House Speaker Mike Johnson (R-La.) is facing new pressure from a Democratic member of the House Intelligence Committee to walk back his appointments of two controversial right-wing lawmakers to the panel.
Why it matters: The appointees – Reps. Scott Perry (R-Pa.) and Ronny Jackson (R-Texas) – both have major blemishes on their records that have led lawmakers in both parties to question their fitness for the committee.
- Jackson, the former personal physician to the president, was accused by an internal watchdog of drinking and taking sleeping pills while on the job.
- Perry had his phone seized by the FBI in 2022 as part of a federal probe into former President Trump's efforts to overturn the 2020 election.
Driving the news: Rep.
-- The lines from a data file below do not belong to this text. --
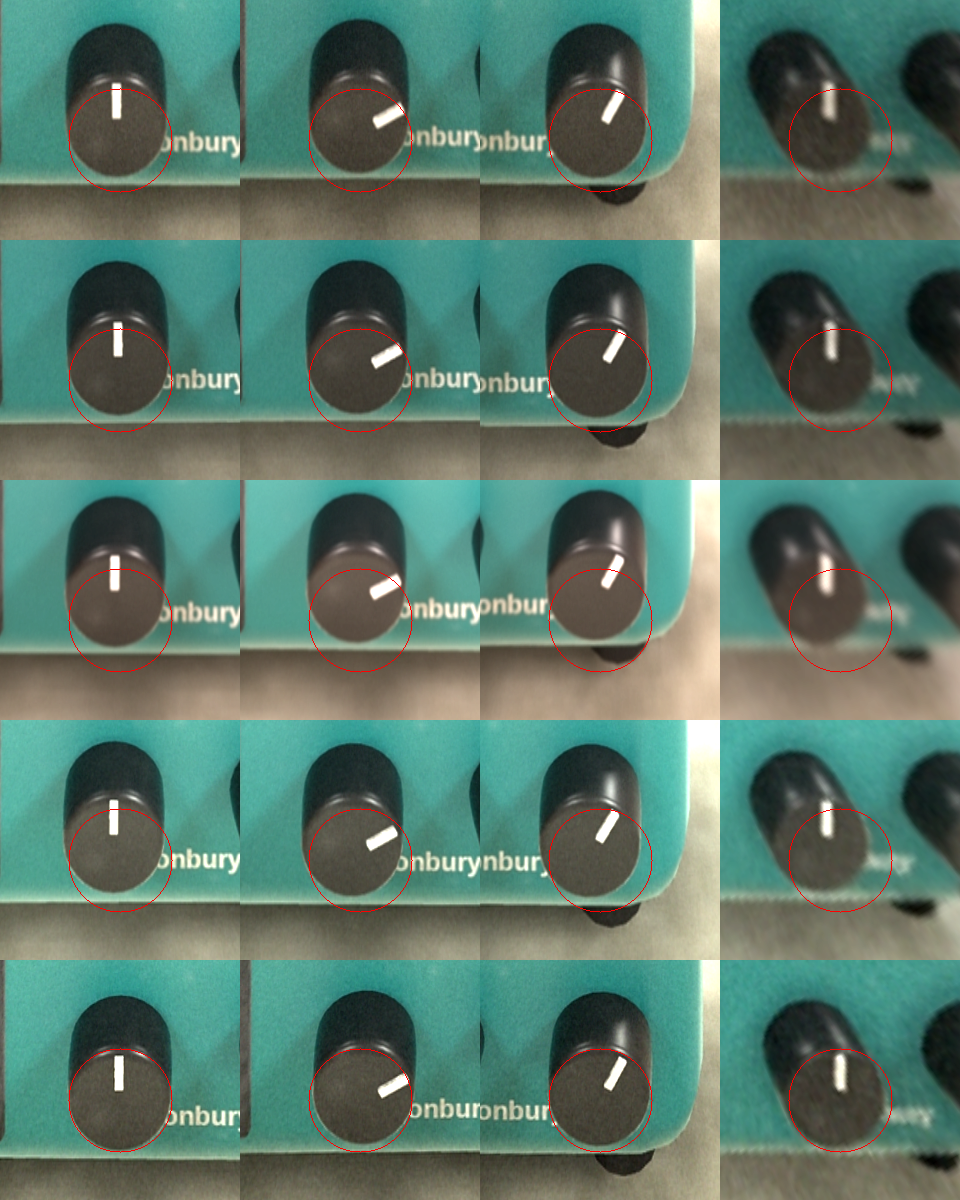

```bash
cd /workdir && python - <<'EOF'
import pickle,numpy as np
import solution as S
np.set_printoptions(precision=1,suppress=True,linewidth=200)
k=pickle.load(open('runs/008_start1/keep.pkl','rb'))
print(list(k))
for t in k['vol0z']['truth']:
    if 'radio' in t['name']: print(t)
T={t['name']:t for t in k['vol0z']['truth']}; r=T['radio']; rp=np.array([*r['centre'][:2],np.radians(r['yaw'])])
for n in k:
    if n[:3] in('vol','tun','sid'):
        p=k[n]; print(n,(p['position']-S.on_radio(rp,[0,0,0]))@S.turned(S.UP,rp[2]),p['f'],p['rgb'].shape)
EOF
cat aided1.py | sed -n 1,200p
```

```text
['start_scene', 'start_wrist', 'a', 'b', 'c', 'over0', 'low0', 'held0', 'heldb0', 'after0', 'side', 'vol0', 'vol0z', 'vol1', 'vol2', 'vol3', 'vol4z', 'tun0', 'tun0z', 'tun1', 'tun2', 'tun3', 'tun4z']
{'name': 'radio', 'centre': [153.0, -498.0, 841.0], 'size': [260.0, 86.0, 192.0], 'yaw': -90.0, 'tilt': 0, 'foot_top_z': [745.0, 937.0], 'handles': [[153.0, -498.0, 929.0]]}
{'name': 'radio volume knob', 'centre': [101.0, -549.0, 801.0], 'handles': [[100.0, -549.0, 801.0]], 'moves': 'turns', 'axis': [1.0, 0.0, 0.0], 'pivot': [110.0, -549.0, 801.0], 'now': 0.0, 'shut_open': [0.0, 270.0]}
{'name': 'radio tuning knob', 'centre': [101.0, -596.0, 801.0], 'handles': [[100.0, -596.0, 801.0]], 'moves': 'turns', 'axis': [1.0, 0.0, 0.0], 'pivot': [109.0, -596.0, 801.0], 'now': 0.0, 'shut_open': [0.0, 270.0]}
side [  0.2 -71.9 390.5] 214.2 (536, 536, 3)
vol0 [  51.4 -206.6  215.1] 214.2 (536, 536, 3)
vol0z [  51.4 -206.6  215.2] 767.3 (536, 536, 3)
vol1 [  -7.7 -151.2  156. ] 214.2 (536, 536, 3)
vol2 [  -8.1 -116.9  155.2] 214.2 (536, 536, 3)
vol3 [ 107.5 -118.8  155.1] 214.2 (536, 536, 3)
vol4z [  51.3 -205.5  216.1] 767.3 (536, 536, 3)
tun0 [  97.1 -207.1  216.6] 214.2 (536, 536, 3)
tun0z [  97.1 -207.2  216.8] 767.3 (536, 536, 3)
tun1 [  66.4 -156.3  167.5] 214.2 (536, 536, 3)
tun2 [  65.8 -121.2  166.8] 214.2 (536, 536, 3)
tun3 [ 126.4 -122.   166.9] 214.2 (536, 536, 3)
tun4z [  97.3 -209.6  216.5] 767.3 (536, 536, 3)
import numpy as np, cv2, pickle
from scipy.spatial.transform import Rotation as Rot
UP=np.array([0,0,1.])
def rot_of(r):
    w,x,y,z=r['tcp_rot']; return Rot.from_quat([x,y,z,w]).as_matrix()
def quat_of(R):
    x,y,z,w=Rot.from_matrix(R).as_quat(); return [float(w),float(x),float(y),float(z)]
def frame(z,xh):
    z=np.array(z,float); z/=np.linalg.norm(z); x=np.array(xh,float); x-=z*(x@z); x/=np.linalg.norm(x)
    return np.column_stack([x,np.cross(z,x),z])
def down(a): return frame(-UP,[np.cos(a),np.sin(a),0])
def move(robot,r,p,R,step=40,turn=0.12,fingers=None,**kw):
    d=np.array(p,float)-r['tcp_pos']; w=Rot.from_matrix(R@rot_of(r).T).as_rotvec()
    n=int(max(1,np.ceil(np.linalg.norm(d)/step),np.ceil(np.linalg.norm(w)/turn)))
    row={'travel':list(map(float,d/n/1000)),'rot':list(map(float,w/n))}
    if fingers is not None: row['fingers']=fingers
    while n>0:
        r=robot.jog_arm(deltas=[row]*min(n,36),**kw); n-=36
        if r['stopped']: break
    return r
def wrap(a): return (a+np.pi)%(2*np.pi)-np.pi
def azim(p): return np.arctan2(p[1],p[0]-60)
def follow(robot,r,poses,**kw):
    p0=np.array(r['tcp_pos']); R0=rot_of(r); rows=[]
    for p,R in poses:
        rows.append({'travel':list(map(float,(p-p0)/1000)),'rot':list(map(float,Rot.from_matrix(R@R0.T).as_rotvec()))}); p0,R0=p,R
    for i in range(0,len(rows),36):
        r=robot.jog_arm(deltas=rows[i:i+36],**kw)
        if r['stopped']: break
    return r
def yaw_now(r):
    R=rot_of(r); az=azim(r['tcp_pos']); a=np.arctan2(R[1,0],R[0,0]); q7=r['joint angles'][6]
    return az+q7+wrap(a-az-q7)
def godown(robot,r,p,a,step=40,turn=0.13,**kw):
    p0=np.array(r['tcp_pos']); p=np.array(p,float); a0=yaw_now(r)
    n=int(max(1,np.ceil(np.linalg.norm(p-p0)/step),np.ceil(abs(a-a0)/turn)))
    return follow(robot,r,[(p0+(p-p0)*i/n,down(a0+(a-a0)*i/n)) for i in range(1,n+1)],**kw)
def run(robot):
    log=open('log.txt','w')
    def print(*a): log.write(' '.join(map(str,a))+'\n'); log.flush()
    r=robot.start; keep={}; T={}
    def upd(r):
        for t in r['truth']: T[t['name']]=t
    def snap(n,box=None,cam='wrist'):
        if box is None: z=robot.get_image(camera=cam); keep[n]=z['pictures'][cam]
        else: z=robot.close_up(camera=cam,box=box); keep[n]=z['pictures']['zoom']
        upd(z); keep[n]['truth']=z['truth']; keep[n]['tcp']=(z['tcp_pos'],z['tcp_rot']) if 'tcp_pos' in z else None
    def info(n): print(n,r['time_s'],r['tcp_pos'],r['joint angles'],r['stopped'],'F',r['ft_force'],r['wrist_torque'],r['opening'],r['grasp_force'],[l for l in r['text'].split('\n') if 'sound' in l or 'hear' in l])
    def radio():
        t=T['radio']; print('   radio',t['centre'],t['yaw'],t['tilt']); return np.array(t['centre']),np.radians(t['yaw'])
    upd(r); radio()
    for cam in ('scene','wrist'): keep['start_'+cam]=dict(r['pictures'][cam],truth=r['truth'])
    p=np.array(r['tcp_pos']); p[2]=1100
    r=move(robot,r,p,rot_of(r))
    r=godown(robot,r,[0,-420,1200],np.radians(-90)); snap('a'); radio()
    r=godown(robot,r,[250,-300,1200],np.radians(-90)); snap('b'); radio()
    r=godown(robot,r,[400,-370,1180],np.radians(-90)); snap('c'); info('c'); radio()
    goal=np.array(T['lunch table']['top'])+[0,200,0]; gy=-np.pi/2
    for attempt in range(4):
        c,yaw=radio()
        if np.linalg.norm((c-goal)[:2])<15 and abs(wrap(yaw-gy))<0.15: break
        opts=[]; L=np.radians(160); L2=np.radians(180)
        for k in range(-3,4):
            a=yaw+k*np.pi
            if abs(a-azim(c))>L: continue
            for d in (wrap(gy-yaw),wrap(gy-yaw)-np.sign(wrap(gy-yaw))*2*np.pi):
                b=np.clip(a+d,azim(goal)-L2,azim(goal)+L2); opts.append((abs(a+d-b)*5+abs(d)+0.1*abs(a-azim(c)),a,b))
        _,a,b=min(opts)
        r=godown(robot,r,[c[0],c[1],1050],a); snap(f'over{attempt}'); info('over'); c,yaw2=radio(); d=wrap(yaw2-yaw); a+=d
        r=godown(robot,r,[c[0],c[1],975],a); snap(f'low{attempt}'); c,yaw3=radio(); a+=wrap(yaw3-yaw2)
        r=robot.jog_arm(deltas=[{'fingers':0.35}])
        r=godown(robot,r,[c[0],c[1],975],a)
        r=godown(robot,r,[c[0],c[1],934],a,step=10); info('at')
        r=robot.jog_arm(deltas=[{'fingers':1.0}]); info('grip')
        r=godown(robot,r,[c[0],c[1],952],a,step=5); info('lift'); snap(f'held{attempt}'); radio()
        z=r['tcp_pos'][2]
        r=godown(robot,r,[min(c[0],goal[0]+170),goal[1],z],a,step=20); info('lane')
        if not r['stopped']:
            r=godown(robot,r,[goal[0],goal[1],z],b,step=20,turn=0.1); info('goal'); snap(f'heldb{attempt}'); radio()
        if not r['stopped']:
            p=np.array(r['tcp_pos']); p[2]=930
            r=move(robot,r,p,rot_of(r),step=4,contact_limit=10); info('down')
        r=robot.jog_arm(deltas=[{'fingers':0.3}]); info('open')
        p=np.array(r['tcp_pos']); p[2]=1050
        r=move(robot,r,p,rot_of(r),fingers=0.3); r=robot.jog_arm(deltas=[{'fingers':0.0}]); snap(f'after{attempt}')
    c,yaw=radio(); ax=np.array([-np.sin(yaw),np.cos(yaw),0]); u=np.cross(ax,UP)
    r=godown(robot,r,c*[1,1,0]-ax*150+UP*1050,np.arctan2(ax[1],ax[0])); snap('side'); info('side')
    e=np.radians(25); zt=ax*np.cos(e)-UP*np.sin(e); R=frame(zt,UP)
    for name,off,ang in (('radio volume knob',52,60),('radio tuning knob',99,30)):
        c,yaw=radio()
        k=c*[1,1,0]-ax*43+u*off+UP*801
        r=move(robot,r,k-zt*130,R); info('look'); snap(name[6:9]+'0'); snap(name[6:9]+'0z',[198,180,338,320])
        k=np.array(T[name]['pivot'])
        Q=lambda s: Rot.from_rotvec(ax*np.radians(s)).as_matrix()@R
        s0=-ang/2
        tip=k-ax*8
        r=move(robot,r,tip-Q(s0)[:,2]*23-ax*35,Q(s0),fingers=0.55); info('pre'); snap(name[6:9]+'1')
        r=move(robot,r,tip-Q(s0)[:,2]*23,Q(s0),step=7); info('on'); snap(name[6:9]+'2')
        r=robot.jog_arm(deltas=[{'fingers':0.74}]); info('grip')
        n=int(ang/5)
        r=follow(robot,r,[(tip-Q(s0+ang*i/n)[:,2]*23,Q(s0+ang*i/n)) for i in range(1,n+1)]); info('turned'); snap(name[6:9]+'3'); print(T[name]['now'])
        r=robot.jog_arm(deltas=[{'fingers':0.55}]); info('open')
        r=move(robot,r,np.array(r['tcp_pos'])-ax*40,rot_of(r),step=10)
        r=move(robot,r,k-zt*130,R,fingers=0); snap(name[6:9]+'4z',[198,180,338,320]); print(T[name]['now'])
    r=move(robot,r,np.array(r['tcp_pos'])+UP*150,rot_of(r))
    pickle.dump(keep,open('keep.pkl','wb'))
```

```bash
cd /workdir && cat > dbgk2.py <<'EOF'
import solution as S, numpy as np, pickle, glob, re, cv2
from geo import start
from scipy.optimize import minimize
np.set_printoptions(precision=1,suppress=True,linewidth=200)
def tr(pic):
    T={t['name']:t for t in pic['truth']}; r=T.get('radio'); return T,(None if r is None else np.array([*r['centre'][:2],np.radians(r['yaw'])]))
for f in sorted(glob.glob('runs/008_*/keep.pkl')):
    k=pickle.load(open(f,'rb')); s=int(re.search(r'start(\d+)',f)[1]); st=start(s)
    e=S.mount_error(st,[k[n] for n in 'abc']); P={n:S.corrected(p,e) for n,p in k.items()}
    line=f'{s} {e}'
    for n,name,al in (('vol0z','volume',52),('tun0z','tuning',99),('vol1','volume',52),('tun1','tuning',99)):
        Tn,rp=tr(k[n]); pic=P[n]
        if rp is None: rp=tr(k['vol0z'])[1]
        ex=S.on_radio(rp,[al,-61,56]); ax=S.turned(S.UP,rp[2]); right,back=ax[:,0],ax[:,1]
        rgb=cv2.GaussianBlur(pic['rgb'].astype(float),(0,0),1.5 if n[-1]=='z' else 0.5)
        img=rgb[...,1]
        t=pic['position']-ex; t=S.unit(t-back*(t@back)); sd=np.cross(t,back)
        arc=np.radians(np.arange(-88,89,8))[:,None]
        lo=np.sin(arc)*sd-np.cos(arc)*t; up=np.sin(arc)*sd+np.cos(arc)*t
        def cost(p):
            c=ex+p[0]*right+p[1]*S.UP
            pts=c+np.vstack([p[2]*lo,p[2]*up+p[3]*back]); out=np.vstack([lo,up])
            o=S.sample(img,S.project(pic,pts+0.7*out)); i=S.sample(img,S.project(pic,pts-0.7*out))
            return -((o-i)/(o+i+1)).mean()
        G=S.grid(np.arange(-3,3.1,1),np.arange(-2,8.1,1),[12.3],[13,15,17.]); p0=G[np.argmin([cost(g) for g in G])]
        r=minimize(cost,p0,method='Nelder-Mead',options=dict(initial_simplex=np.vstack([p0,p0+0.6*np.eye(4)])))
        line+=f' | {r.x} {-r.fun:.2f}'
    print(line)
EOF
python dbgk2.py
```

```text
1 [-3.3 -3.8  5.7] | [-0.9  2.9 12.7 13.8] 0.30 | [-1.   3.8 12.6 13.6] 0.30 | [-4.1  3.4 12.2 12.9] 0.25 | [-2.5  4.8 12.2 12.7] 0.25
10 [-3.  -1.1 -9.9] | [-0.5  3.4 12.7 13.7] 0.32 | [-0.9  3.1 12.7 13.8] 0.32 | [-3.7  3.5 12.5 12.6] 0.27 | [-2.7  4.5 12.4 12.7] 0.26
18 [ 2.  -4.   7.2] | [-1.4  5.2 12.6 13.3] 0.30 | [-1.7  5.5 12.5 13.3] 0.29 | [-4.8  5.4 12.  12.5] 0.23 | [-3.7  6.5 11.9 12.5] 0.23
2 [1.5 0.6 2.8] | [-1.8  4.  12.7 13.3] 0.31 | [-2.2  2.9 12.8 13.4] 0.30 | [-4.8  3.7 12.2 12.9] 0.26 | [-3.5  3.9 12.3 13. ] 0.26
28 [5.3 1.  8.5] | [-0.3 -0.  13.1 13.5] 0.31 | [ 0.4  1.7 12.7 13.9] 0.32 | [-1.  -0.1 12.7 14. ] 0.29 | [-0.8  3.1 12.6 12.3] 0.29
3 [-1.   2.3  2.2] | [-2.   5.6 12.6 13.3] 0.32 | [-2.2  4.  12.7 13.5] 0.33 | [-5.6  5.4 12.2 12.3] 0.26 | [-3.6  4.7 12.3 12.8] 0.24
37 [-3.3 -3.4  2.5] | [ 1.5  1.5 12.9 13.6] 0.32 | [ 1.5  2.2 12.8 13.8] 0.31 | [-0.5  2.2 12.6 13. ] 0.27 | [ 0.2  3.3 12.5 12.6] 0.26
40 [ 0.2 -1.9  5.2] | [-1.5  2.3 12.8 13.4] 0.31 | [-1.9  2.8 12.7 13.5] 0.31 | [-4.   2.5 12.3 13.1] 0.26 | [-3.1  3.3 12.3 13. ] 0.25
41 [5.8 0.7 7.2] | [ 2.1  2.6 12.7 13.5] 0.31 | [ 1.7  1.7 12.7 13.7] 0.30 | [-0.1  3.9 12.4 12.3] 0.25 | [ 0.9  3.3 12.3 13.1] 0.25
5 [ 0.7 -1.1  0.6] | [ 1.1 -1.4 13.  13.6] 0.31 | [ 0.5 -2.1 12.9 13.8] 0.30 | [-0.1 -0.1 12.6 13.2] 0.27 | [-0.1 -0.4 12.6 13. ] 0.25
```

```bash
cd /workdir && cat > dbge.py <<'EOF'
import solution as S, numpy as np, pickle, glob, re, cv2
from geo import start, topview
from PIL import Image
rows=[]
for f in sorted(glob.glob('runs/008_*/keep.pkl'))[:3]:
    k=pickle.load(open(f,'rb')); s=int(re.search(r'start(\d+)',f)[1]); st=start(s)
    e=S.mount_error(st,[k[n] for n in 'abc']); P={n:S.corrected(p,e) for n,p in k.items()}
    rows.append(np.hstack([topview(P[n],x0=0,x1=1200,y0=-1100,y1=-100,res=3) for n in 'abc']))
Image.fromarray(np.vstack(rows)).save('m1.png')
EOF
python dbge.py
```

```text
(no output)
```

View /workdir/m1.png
Chrissy Houlahan (D-Pa.), in a letter to Johnson on Tuesday, urged him to "reconsider and reverse" his decision to appoint Jackson and Perry to the panel.
- "With the committee's critical charge and unique jurisdiction in mind, the appointment of any member unfit for such sacred duty creates untenable risk to national security and our democratic norms," she wrote.
- Houlahan, an Air force veteran, argued that there are "hundreds of duly elected and upstanding members of Congress on both sides of the aisle" who are qualified to serve on the committee.
The other side: "Rep. Perry is a combat veteran who served our Nation faithfully over 40 years - with Top Secret clearances and missions," a Perry spokesperson told Axios.
- "Questioning his viability to serve on the very Committee whose mission it is to protect American Citizens on the basis of falsehoods and an empty investigation is not only boring but reprehensible."
- Spokespeople for Johnson and Jackson did not immediately respond to requests for comment.
Between the lines: Johnson's picks come as Reps. Mike Turner (R-Ohio) and Jim Himes (D-Conn.), the top Republican and Democrat on the Intelligence Committee, have worked to re-establish its longstanding bipartisan reputation.
- The panel, once seen as an oasis from Congress' nearly ubiquitous partisan sniping, became increasingly politicized during the Trump administration.